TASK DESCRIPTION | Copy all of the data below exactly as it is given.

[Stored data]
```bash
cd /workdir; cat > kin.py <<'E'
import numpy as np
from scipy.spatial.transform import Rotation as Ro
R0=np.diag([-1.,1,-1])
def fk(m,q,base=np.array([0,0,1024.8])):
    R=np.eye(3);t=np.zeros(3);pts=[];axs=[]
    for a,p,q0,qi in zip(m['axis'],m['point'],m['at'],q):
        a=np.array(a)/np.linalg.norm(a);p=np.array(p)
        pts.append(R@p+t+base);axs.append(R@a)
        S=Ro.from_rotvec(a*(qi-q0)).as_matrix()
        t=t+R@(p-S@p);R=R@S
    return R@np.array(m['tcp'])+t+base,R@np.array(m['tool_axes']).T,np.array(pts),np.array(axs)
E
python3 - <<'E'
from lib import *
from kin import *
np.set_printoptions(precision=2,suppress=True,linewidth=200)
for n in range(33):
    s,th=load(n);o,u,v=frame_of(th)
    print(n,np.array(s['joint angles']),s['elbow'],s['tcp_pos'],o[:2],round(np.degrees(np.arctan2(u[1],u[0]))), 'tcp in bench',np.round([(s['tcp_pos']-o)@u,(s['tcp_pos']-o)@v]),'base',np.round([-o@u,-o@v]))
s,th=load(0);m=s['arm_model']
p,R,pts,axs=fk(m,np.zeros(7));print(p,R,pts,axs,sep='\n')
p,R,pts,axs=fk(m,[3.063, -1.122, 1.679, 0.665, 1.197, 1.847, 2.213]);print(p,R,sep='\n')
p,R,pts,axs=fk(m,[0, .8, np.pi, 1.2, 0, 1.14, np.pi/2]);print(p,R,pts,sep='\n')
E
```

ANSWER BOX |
```bash
cd /workdir; cat > kin.py <<'E'
import numpy as np
from scipy.spatial.transform import Rotation as Ro
R0=np.diag([-1.,1,-1])
def fk(m,q,base=np.array([0,0,1024.8])):
    R=np.eye(3);t=np.zeros(3);pts=[];axs=[]
    for a,p,q0,qi in zip(m['axis'],m['point'],m['at'],q):
        a=np.array(a)/np.linalg.norm(a);p=np.array(p)
        pts.append(R@p+t+base);axs.append(R@a)
        S=Ro.from_rotvec(a*(qi-q0)).as_matrix()
        t=t+R@(p-S@p);R=R@S
    return R@np.array(m['tcp'])+t+base,R@np.array(m['tool_axes']).T,np.array(pts),np.array(axs)
E
python3 - <<'E'
from lib import *
from kin import *
np.set_printoptions(precision=2,suppress=True,linewidth=200)
for n in range(33):
    s,th=load(n);o,u,v=frame_of(th)
    print(n,np.array(s['joint angles']),s['elbow'],s['tcp_pos'],o[:2],round(np.degrees(np.arctan2(u[1],u[0]))), 'tcp in bench',np.round([(s['tcp_pos']-o)@u,(s['tcp_pos']-o)@v]),'base',np.round([-o@u,-o@v]))
s,th=load(0);m=s['arm_model']
p,R,pts,axs=fk(m,np.zeros(7));print(p,R,pts,axs,sep='\n')
p,R,pts,axs=fk(m,[3.063, -1.122, 1.679, 0.665, 1.197, 1.847, 2.213]);print(p,R,sep='\n')
p,R,pts,axs=fk(m,[0, .8, np.pi, 1.2, 0, 1.14, np.pi/2]);print(p,R,pts,sep='\n')
E
```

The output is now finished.